Reconcile two anti-derivatives of $\int \frac{dx}{A + \cos x} $

Question

I see in a calculus textbook that, for $|A| \neq 1$, \begin{align} f(x) &\equiv \int \frac{1}{A + \cos x} \,\text{d}x \\&=\frac{1}{ \sqrt{A^2 - 1} } \left( x - 2 \tan^{-1} \frac{ \sin x }{ A + \sqrt{A^2 - 1} + \cos x } \right) \end{align} which I have verified using Mathematica

$$\frac{\text{d}\, f(x)}{\text{d}\, x} = \frac{1}{A + \cos x}$$

However, I have failed to show the equivalence (up to a constant) of $f(x)$ to the more sensible form obtained by Mathematica (as explained here): $$g(x) \equiv \int \frac{1}{A + \cos x} \,\text{d}x = \frac{-2}{\sqrt{1-A^2}} \tanh ^{-1}\frac{(A-1) \tan \frac{x}{2}}{\sqrt{1-A^2}}$$ With the half angle substitution, one can replace $\tan \frac x2$ in above result. However, what really stumps me is how to get the linear term and arctangent in $f(x)$. It seems reasonable to try some identities involving inverses like $$\tanh^{-1}(\sin x) = \sinh^{-1}(\tan x) $$ or equivalently $$ \sin^{-1}( \tanh x ) = \tan^{-1}( \sinh x )$$ together with some common ways to combine $\sin x$ and $\cos x$. But, so far, I have gotten nowhere.

Answer 1

The equivalence of $g(x)$ and $f(x)$ can indeed be established, as shown below.
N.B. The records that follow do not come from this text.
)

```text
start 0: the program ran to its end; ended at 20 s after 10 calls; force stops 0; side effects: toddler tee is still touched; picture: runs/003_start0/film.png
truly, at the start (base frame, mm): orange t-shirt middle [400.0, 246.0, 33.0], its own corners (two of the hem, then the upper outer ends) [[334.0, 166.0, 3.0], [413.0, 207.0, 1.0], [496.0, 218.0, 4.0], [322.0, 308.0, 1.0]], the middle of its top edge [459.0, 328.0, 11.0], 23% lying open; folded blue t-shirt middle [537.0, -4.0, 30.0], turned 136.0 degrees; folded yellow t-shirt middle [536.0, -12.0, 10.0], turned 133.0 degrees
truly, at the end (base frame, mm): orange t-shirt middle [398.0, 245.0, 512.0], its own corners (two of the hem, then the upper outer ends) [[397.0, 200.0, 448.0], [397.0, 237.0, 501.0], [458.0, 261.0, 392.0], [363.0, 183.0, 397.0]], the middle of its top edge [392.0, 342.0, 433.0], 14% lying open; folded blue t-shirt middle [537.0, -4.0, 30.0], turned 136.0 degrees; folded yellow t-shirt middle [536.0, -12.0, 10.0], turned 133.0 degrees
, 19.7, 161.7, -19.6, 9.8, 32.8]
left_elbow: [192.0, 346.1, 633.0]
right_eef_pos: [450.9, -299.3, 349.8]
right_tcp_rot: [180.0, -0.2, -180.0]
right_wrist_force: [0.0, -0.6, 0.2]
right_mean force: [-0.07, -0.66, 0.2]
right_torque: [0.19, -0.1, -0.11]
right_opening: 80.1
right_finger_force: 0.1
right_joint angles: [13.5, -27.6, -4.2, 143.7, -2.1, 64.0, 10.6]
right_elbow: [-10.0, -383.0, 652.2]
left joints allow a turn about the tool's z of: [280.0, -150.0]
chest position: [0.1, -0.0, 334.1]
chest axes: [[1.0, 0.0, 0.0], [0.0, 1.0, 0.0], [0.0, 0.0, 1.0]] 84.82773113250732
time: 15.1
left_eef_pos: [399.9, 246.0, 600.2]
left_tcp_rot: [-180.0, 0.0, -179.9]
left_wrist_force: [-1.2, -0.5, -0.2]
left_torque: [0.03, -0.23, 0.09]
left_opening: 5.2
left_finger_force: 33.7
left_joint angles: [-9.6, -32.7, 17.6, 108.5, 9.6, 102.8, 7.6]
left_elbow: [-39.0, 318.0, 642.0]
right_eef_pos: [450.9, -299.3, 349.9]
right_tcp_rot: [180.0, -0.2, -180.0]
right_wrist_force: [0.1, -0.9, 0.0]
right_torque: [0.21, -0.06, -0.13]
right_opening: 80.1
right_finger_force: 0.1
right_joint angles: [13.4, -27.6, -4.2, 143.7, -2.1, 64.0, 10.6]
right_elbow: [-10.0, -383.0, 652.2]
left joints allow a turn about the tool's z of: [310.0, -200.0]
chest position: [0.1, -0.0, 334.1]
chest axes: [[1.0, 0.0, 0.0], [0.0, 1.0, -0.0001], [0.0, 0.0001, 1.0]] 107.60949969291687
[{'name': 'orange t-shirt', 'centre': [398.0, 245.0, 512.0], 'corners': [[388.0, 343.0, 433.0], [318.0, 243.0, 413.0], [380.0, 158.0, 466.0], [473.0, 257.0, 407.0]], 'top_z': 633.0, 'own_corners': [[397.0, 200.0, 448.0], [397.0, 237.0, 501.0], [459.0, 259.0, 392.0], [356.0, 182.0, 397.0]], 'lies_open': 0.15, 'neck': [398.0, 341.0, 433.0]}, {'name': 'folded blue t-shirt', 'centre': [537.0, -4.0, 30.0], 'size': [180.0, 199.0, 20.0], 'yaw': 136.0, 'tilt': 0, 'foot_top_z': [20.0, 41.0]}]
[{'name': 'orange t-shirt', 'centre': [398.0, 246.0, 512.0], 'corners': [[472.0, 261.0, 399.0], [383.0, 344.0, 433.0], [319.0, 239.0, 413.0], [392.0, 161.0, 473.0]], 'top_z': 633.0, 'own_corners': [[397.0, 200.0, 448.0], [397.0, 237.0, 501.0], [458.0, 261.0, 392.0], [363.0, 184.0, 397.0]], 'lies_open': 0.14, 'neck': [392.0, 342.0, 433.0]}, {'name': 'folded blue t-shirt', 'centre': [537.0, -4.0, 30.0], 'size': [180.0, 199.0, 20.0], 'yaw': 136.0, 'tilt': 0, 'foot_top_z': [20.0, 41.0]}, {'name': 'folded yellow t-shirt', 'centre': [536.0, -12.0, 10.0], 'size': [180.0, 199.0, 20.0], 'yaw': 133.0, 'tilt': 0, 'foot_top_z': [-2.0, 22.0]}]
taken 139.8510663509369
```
\begin{align} g(x) &= \frac{-2}{\sqrt{1-A^2}} \tanh ^{-1}\frac{(A-1) \tan \frac{x}{2}}{\sqrt{1-A^2}}\\ &= \frac{2}{\sqrt{A^2-1}} \tan^{-1}\frac{(A-1) \tan \frac{x}{2}}{\sqrt{A^2-1}}\\ &= \frac{2}{\sqrt{A^2-1}} \bigg(\frac x2 -\tan^{-1}\tan\frac x2+\tan^{-1}\frac{(A-1) \tan \frac{x}{2}}{\sqrt{A^2-1}}\bigg)\\ &= \frac{1}{\sqrt{A^2-1}} \bigg(x-2\tan^{-1}\frac{\sqrt{A^2-1} -A+1}{\sqrt{A^2-1}\cot\frac x2+(A-1)\tan\frac x2}\bigg)\\ \end{align} Next, utilize $\tan\frac x2=\frac{1-\cos x}{\sin x}$ and $\cot\frac x2=\frac{1+\cos x}{\sin x}$, as well as $$\frac{\sqrt{A^2-1}+A-1}{\sqrt{A^2-1}-A+1}= A+ \sqrt{A^2-1}$$ to arrive at \begin{align} g(x) &= \frac{1}{\sqrt{A^2-1}} \bigg(x-2\tan^{-1}\frac{\sin x}{A+\sqrt{A^2-1}+\cos x}\bigg)=f(x) \end{align}

Answer 2

There are several ways to compute $$I=\int \frac{dx}{A + \cos x} $$ Using the tangent half-angle substitution $t=\tan \left(\frac{x}{2}\right)$, it reduces to $$I=2\int \frac{dt}{(A-1) t^2+(A+1)}=\frac 2{A-1}\int\frac{dt}{t^2+\frac{A+1}{A-1}}$$ So, now, using $$t=\sqrt{\frac{A+1}{A-1}}u\implies I=\frac{2 }{\sqrt{A-1} \sqrt{A+1}}\tan ^{-1}\left(\frac{\sqrt{A-1} }{\sqrt{A+1}}t\right)$$ but,as you can see, there could be some problem depending on the value of $A$. If $A >1$, I think that this is the best form to use.

If $A<1$, the argument of the tangent becomes an imaginary number but we can use the identity $\tan(i \theta)=i\tanh(\theta)$ and the the second formula.